Opinión

Los gobernantes siempre se sentirán complacidos con aquellos funcionarios portadores de sabiduría y de prudencia mientras estén ocupando una función pública.

Para esto no se requiere que los funcionarios tengan un gran dominio de lo que hoy día se conoce como administración pública. Bastaría, esencialmente, con que sean buenos conductores en el manejo de los fondos públicos en donde prevalezcan la transparencia y la ética y, por supuesto, no se permita el acercamiento irritante del fenómeno de la corrupción.

La moral de los funcionarios se crecen cuando actúan con honestidad y no ponen en primer plano, mientras duren en el ejercicio de sus funciones, los intereses de ellos o de sus familiares. De hacer lo contrario, conllevaría a la pérdida de confianza por parte de la ciudadanía. Y, naturalmente, quedaría evidenciado que la herramienta ética de esos funcionarios son débiles.

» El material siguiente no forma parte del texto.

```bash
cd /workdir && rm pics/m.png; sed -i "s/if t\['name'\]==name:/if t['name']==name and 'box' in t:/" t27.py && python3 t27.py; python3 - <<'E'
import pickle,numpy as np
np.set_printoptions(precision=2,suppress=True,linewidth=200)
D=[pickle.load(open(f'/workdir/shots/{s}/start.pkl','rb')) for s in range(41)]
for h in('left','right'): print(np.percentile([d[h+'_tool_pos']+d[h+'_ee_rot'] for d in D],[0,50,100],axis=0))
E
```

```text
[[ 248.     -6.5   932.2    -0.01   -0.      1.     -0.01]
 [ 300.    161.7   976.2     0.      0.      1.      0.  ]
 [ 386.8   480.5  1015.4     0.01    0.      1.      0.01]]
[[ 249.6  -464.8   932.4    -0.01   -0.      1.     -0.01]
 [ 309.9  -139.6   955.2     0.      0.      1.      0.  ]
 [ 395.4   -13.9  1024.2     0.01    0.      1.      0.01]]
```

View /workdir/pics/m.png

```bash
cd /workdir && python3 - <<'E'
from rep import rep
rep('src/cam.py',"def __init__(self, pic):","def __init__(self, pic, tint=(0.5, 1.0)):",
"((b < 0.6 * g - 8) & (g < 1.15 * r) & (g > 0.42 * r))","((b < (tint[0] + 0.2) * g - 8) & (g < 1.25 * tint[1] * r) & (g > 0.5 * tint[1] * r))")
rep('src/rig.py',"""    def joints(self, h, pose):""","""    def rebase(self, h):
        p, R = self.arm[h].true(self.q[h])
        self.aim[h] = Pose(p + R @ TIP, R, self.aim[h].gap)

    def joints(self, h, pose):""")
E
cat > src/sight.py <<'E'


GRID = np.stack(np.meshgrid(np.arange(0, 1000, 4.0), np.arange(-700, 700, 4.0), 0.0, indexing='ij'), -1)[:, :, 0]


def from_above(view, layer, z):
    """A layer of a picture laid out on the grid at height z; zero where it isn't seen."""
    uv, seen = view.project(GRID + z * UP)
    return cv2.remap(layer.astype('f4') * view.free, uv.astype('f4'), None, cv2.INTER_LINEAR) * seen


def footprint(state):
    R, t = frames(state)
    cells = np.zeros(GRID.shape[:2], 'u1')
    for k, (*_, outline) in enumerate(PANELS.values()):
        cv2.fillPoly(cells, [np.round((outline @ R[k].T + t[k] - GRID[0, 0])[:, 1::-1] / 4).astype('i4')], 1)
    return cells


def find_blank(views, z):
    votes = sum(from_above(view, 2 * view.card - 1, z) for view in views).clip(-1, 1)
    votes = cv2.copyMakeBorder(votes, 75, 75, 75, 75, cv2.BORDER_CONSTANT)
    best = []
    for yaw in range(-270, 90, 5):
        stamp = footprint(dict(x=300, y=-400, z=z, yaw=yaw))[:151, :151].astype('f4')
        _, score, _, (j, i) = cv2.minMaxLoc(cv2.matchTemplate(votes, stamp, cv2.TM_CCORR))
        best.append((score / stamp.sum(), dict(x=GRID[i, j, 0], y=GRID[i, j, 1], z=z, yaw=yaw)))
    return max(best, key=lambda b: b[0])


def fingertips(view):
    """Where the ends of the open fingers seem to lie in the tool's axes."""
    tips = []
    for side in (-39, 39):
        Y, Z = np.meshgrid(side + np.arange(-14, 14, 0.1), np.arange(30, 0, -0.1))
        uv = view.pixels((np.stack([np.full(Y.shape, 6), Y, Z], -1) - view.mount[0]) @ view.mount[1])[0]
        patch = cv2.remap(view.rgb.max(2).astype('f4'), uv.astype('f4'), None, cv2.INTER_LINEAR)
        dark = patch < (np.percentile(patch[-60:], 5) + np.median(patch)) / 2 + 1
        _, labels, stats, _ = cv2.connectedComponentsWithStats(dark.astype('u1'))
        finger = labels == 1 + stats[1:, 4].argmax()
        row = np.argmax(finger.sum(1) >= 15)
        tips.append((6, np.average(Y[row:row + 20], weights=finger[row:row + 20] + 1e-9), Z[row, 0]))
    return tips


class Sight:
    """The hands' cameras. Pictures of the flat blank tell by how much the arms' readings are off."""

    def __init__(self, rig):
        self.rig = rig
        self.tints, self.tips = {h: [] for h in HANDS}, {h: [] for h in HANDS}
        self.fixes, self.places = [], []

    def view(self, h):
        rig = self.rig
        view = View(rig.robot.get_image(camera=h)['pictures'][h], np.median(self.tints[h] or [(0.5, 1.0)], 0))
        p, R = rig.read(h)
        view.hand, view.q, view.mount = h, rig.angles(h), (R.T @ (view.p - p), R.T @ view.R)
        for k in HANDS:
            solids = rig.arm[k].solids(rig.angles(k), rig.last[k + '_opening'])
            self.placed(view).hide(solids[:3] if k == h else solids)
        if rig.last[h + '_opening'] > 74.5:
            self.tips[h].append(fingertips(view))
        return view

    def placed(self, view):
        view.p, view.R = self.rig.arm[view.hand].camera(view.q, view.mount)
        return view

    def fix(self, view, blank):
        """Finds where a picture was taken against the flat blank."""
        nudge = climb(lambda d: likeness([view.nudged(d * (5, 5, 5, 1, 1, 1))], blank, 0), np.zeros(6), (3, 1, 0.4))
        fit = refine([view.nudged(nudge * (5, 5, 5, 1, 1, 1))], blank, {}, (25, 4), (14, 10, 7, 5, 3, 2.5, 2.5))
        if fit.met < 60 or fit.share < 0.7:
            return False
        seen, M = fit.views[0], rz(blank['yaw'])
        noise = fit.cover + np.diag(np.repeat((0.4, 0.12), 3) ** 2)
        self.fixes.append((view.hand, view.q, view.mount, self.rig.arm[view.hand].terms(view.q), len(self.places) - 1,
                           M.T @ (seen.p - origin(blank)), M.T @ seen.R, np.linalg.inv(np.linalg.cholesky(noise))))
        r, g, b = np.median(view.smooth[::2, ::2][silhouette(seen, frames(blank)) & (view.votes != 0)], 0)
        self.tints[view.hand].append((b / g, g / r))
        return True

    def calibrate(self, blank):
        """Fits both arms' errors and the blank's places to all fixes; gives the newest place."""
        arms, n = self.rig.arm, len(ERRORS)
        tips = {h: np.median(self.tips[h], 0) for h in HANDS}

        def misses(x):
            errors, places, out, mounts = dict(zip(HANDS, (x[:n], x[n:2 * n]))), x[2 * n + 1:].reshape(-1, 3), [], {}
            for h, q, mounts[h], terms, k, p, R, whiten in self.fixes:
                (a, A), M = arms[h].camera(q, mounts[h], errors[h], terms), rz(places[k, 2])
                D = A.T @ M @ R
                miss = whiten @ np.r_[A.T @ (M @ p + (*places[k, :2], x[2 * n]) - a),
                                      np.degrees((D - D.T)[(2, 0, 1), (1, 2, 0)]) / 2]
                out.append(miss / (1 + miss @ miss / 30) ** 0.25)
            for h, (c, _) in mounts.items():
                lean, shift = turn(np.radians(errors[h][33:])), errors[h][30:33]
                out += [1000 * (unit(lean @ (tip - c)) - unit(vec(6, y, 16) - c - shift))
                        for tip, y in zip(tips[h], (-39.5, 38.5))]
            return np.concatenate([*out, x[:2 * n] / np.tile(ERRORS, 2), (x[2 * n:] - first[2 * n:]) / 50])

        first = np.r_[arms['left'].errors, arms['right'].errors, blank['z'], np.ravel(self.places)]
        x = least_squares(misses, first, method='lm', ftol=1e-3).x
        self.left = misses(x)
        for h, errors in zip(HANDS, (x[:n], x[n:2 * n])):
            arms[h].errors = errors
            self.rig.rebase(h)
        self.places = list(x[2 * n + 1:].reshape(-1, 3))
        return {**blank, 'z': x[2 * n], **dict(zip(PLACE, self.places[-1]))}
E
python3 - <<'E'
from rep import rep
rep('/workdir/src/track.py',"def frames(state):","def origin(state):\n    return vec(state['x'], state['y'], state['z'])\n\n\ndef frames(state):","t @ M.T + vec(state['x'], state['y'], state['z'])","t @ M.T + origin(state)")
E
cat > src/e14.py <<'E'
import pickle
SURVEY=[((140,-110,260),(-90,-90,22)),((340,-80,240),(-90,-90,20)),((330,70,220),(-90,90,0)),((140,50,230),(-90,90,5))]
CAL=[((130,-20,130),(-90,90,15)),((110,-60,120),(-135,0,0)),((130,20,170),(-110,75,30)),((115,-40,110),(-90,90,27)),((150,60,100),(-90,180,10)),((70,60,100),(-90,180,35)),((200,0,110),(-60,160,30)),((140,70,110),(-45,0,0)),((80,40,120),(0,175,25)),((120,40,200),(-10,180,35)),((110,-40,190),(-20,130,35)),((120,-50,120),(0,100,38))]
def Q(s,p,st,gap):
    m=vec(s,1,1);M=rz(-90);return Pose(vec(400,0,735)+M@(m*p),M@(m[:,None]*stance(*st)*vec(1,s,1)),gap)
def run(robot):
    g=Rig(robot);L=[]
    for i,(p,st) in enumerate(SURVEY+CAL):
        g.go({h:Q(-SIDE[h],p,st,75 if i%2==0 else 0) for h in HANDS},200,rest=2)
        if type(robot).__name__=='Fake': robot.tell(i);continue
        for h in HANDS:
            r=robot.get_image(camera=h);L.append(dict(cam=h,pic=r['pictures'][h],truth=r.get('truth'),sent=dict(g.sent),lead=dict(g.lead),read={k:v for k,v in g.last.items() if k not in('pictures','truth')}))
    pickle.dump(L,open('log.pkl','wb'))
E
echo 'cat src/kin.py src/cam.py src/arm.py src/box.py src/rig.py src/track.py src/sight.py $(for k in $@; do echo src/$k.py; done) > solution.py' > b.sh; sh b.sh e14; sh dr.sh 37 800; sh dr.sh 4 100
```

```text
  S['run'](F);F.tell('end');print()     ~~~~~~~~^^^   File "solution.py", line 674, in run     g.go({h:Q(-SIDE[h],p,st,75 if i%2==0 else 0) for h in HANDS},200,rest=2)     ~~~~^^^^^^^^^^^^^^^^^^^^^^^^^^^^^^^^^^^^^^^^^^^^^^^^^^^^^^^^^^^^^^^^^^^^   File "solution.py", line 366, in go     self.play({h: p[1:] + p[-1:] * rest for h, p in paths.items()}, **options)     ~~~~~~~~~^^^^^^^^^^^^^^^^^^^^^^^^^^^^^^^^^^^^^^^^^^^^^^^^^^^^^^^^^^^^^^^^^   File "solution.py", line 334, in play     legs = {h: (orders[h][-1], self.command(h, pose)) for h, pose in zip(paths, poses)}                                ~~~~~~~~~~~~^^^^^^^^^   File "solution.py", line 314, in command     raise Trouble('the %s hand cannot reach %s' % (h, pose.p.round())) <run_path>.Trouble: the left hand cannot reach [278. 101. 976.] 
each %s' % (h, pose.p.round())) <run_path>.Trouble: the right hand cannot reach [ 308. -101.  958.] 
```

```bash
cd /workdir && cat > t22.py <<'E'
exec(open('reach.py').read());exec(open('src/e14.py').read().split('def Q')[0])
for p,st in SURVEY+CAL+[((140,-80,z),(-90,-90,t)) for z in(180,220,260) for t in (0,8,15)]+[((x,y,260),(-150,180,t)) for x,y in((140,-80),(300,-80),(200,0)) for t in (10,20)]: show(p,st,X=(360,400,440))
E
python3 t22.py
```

Lo cual significa que dichos funcionarios, actuando como líderes gerenciales, estarían inevitablemente condenado al fracaso. Pero peor aún, se convertirían en agentes catalizadores para que el gobernante reciba andanadas de fuertes y negativas críticas en su contra.

Jamás olvidemos que algunas veces lo que parece simple termina convirtiéndose en complejo. Entonces aparece el descrédito y el gobernante termina siendo altamente cuestionado por culpa directa de los funcionarios corruptos, indolentes y aprovechadores.